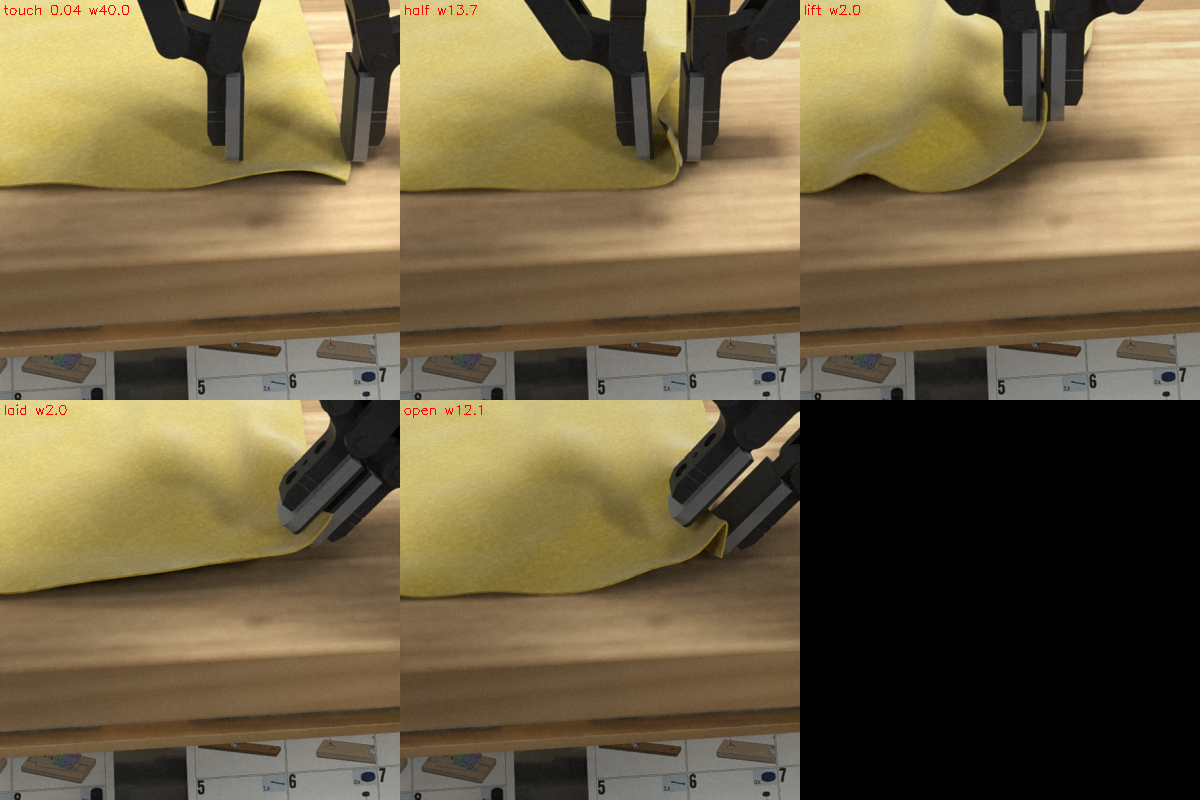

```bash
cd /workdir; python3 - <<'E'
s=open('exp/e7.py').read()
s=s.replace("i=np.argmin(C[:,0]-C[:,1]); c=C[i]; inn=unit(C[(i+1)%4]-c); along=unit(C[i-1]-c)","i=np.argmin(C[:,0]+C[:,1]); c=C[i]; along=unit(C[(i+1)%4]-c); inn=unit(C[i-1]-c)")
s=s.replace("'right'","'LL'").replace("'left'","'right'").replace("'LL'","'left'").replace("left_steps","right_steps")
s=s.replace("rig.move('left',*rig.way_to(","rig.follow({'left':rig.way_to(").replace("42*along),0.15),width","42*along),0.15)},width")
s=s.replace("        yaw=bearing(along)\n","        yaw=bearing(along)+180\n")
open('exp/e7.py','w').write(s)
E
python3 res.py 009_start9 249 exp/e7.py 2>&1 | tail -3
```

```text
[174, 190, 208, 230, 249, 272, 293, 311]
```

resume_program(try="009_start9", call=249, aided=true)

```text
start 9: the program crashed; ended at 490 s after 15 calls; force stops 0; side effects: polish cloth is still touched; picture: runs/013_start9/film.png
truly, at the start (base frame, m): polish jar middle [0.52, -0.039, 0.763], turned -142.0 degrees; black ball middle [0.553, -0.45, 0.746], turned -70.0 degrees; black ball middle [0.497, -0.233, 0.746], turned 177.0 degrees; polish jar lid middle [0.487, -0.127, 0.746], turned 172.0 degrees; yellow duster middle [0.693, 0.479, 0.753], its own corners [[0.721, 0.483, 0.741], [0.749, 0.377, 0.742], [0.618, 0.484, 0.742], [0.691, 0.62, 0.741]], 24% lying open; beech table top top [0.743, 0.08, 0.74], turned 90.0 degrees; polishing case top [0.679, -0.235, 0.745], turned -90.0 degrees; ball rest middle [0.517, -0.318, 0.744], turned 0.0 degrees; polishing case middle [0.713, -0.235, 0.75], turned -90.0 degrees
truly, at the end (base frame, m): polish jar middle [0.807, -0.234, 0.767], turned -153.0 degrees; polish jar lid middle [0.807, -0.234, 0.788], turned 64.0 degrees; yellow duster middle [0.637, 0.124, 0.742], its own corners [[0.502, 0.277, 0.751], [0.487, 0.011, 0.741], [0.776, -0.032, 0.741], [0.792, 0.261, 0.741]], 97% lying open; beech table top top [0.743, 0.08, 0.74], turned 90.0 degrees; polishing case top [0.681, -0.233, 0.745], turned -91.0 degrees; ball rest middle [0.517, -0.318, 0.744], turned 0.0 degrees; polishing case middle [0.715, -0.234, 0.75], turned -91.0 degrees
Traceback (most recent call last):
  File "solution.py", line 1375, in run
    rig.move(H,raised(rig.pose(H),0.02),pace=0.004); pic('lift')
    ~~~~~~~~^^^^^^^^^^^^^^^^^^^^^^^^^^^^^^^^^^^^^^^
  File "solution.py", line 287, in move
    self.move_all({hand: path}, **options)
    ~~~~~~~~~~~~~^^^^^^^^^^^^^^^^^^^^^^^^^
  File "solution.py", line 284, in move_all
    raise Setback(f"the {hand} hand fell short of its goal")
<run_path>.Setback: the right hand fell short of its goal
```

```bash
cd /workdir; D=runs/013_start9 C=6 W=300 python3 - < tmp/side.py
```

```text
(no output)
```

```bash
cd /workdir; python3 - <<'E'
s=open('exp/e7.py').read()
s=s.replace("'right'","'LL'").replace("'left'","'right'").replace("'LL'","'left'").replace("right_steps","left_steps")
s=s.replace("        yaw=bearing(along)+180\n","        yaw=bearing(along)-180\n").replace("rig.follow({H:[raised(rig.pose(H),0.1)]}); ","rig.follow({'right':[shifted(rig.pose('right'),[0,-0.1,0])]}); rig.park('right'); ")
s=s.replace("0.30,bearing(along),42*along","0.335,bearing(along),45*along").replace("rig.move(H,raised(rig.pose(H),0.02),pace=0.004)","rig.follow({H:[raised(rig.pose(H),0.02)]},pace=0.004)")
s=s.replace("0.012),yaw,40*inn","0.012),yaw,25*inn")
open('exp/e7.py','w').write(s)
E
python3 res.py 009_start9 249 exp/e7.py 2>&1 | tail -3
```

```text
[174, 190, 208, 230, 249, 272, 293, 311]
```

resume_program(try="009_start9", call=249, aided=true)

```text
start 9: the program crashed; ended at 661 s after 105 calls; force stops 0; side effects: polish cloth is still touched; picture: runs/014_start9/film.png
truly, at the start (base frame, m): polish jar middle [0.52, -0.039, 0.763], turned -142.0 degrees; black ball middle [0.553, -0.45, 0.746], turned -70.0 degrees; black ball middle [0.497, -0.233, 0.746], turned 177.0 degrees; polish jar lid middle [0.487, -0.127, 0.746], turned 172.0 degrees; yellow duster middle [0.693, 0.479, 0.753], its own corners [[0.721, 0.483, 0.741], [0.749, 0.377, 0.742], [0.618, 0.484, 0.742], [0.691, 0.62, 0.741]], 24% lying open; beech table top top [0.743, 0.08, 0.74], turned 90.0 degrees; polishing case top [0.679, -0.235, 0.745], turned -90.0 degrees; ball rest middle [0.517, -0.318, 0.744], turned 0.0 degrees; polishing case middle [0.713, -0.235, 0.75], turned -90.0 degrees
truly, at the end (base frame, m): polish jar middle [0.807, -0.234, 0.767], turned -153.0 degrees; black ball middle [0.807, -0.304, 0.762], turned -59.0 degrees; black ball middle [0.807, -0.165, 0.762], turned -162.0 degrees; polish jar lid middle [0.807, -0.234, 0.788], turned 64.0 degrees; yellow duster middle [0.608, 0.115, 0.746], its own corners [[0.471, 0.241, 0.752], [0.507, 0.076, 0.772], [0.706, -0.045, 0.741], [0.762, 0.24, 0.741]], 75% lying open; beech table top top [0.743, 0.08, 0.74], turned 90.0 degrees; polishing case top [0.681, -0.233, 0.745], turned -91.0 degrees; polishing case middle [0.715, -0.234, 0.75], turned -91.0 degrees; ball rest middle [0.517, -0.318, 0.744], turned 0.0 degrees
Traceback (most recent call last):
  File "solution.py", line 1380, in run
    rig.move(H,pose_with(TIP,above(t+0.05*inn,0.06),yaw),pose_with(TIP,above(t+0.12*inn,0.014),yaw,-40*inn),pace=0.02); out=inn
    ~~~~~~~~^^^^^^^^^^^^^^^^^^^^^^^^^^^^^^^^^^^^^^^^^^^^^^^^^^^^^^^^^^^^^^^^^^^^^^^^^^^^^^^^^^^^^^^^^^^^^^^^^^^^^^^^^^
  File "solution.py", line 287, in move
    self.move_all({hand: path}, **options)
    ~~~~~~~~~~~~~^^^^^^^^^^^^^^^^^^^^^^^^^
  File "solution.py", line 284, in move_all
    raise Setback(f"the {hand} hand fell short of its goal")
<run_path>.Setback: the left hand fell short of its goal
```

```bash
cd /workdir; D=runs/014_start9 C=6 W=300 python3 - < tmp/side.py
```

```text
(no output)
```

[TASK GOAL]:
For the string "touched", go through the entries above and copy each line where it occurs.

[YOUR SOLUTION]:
start 9: the program crashed; ended at 490 s after 15 calls; force stops 0; side effects: polish cloth is still touched; picture: runs/013_start9/film.png
start 9: the program crashed; ended at 661 s after 105 calls; force stops 0; side effects: polish cloth is still touched; picture: runs/014_start9/film.png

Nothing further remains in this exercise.